There have been 76,000 dengue cases in 2022 (as of Friday, December 30), when compared to 36,000 last year (2021). At present, Colombo, Gampaha, Kalmunai and Puttalam have been identified as vulnerable areas.

“Usually, if there is a suspicion that a patient is suffering from dengue, an FBC is done once a day, but if the platelets drop below 200,000, this test needs to be done twice a day. If there is a platelet-count drop below 100,000, it is vital to do an FBC two to three times a day to ensure that the patient’s condition will not deteriorate,” Dr. Fernando said.

He said he was concerned that many poor patients were now being asked to get the FBCs done in the private sector.

A patient’s relative, in the case of a child it would often be the mother, would have to take a blood sample and rush to a nearby private laboratory. Most of them do not have the money for such a test which costs a minimum of Rs. 500. The running around causes immense worry and anxiety to them in addition to being concerned about their sick child.

Even in the medical and paediatric wards of the Negombo General Hospital, no FBCs are being performed, it is learnt.
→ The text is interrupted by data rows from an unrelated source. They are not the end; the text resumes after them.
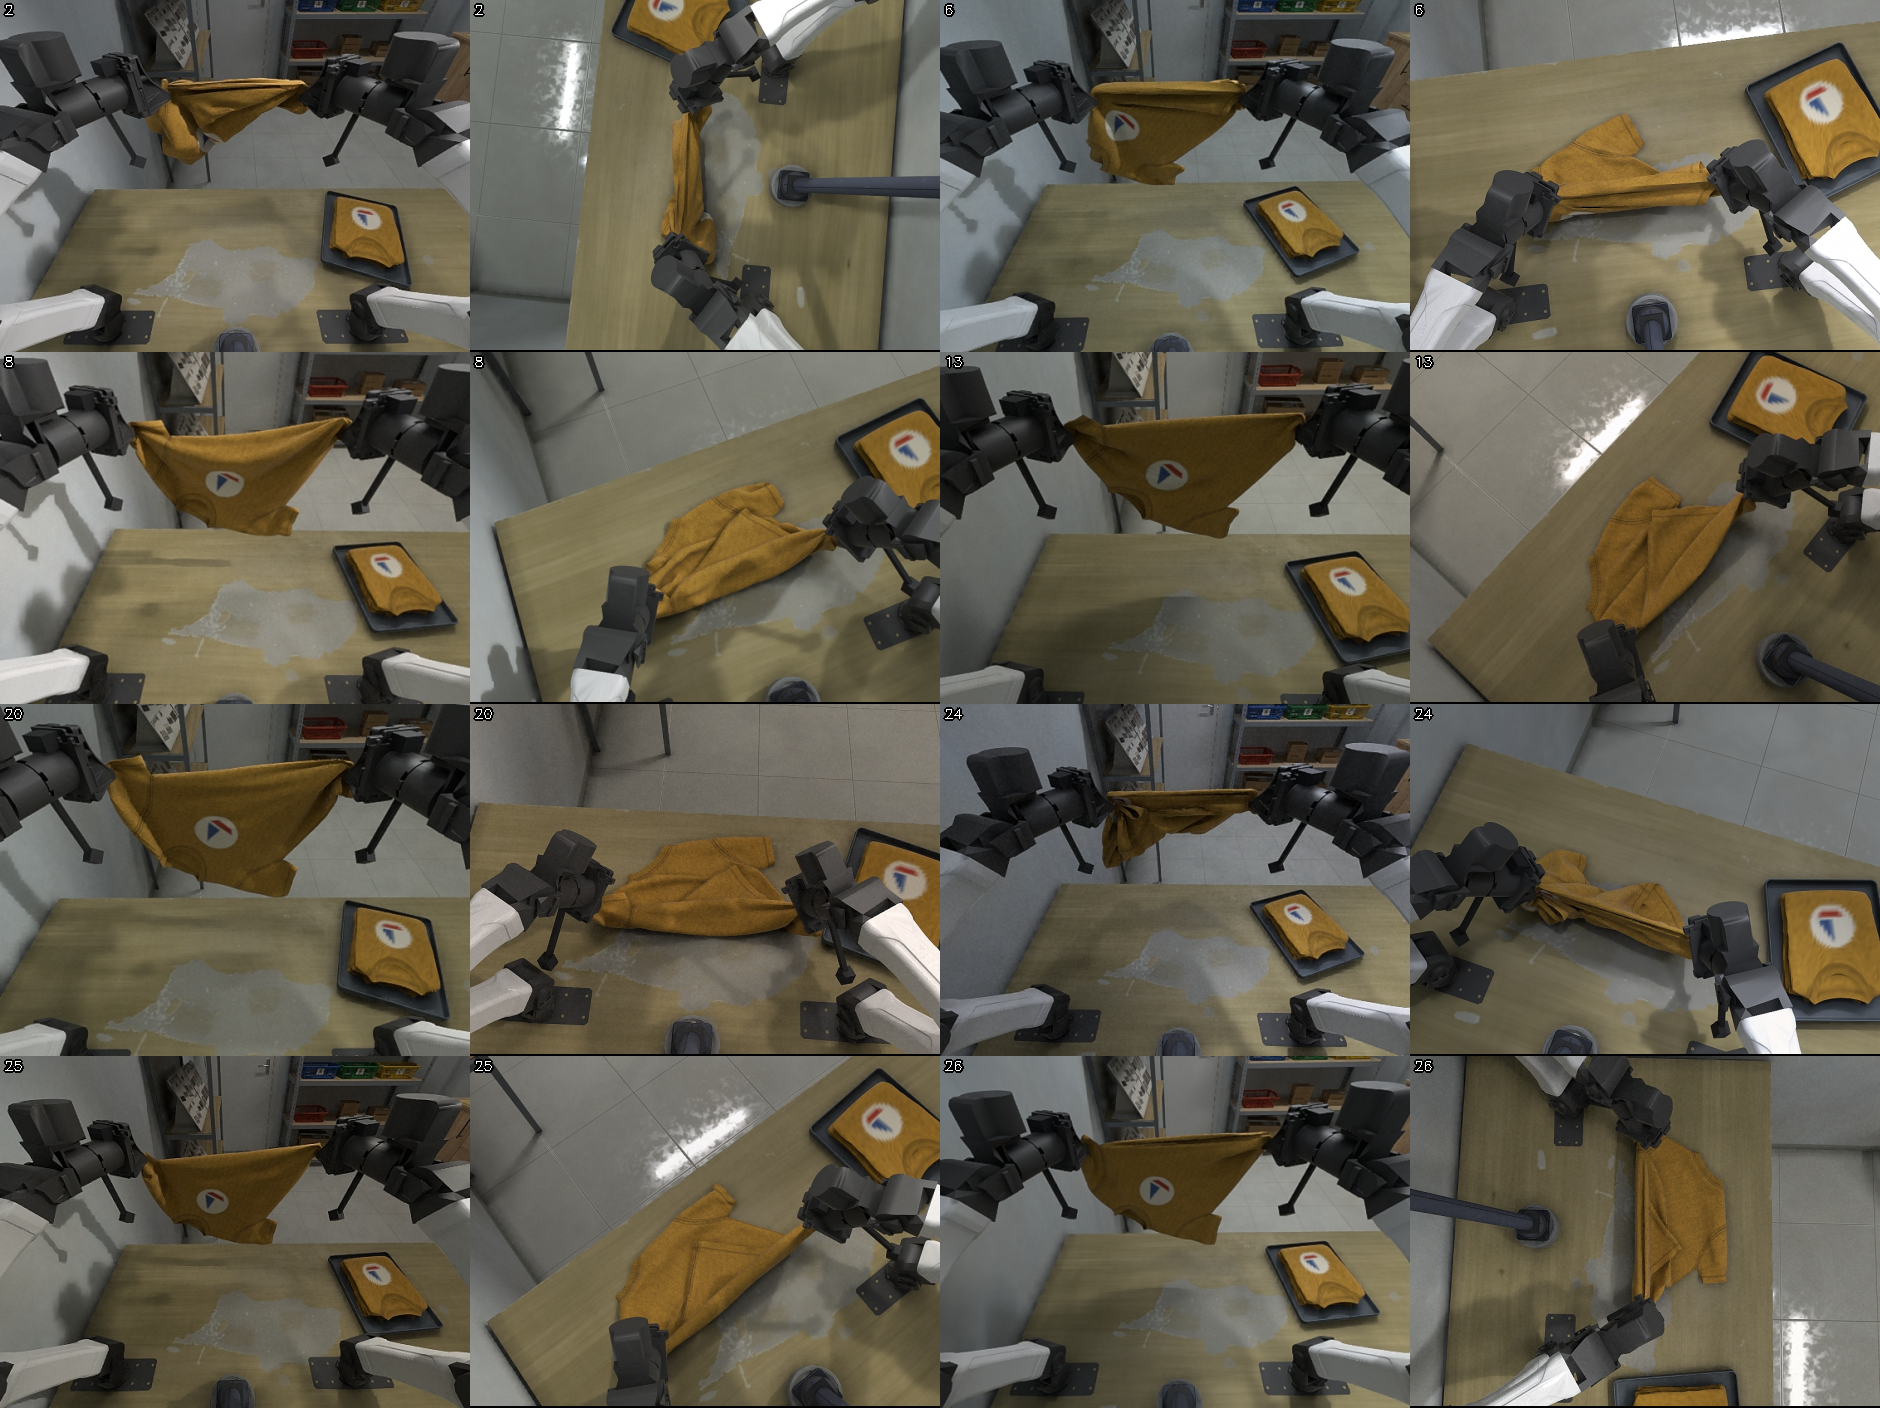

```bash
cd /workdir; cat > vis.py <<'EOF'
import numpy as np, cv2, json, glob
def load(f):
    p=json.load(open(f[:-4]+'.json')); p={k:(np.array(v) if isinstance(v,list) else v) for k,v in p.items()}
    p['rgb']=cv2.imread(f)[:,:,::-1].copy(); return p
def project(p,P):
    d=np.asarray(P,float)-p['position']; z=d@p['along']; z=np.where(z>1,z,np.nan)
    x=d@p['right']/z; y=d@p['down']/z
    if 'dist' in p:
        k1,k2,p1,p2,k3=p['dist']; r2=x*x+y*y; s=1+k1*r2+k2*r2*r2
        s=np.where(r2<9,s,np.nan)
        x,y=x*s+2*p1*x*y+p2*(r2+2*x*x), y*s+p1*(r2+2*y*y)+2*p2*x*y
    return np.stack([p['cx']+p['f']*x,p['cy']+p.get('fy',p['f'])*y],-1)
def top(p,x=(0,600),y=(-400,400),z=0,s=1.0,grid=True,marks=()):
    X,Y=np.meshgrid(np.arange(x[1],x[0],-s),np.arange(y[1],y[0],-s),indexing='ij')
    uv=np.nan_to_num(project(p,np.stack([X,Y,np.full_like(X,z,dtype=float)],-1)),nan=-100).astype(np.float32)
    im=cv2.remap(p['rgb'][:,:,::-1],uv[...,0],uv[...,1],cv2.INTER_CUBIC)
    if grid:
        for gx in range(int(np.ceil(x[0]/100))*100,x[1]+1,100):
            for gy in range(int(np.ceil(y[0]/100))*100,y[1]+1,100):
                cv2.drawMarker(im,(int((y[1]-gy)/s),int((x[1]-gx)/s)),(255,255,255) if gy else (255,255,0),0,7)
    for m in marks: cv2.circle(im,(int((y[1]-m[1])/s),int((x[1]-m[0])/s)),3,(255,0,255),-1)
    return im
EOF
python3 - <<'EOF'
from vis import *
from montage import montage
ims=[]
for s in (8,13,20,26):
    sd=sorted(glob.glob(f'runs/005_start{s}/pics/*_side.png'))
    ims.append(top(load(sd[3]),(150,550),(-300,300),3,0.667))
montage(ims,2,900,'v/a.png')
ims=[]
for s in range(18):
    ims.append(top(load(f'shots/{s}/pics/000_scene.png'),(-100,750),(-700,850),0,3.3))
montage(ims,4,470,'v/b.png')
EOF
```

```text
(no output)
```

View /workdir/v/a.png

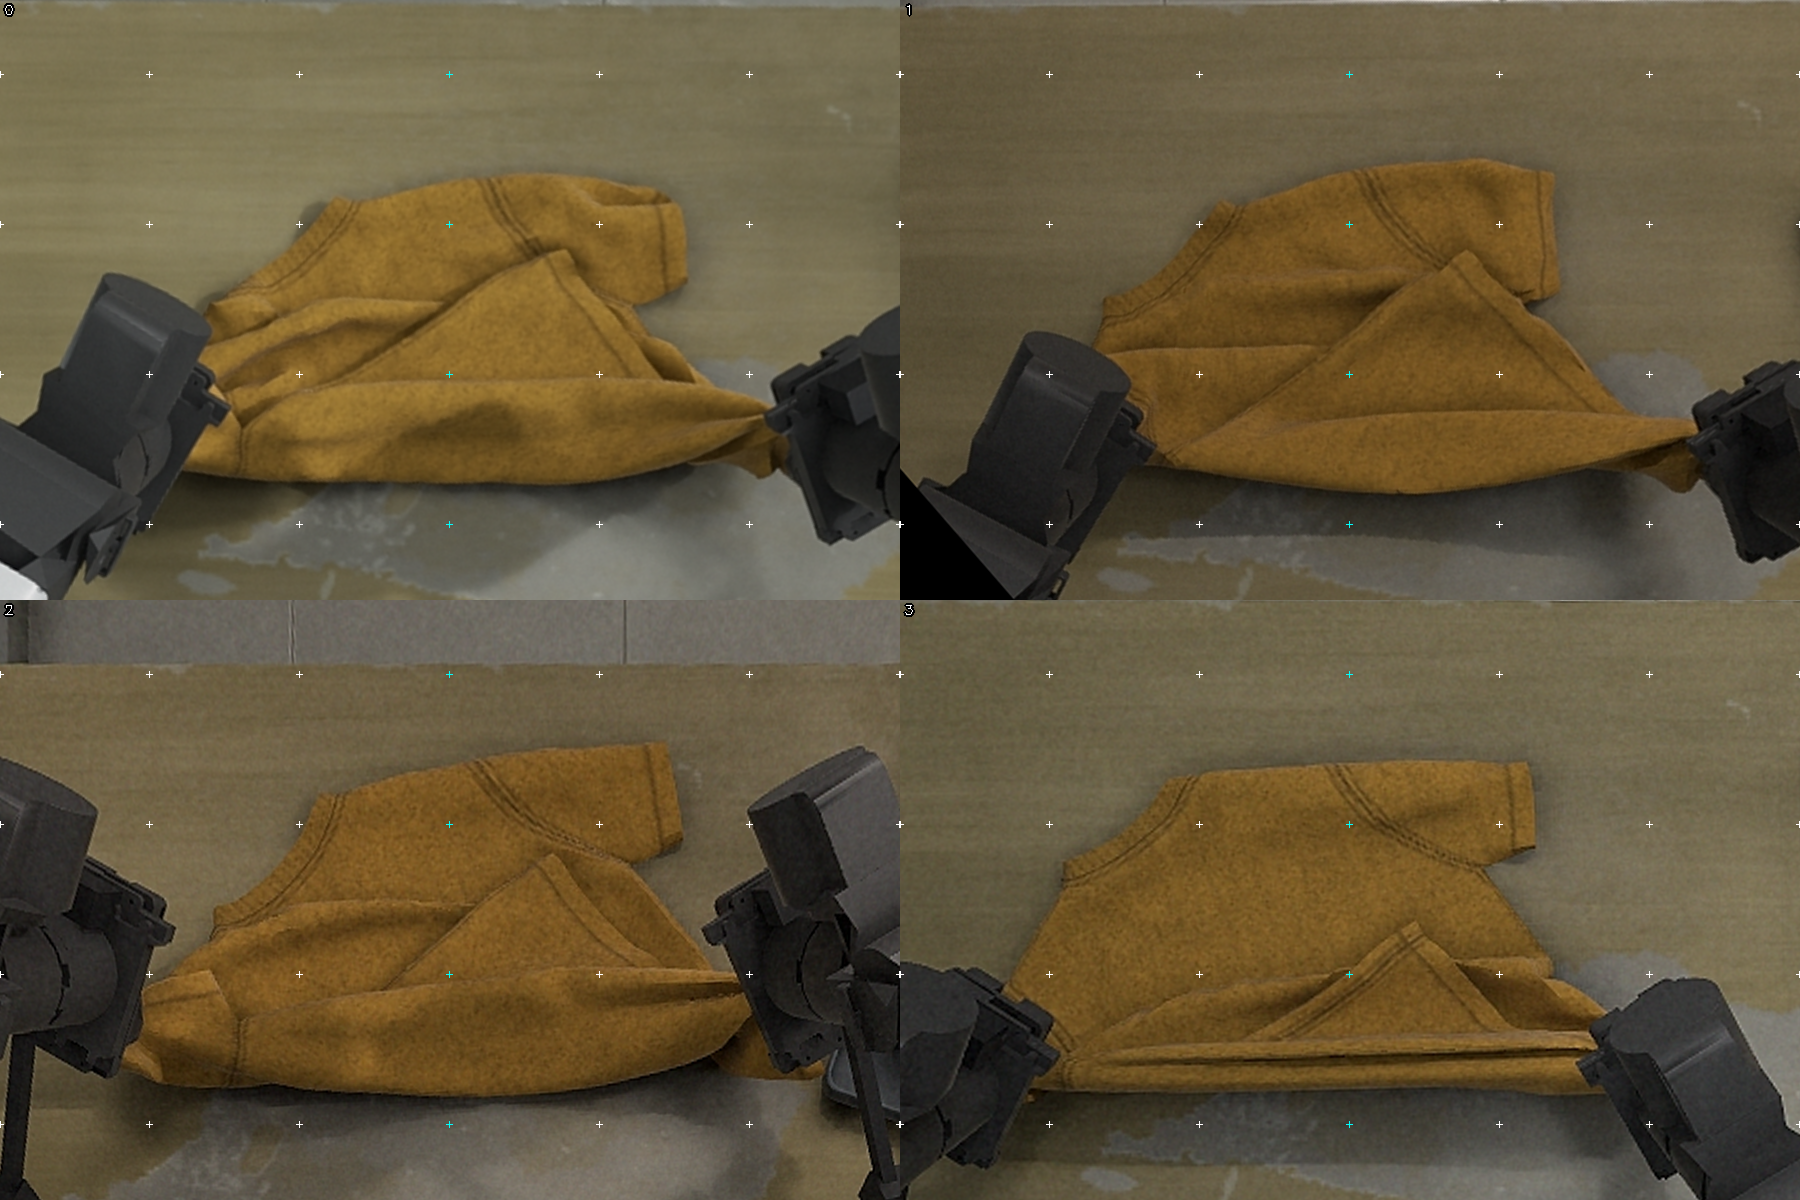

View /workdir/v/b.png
An FBC is a common test which provides important information about cells which are in the blood. These cells include red blood cells (containing haemoglobin, a protein that carries oxygen to all body tissues); white blood cells (which fight germs and control the immune process); and platelets (which aid in the blood-clotting process).

In November, an internal note from the Castle Street Hospital Director to the staff of this premier maternal health centre, instructed that no samples should be sent to the laboratory for FBCs until further notice, as there were no reagents. His note went viral on social media.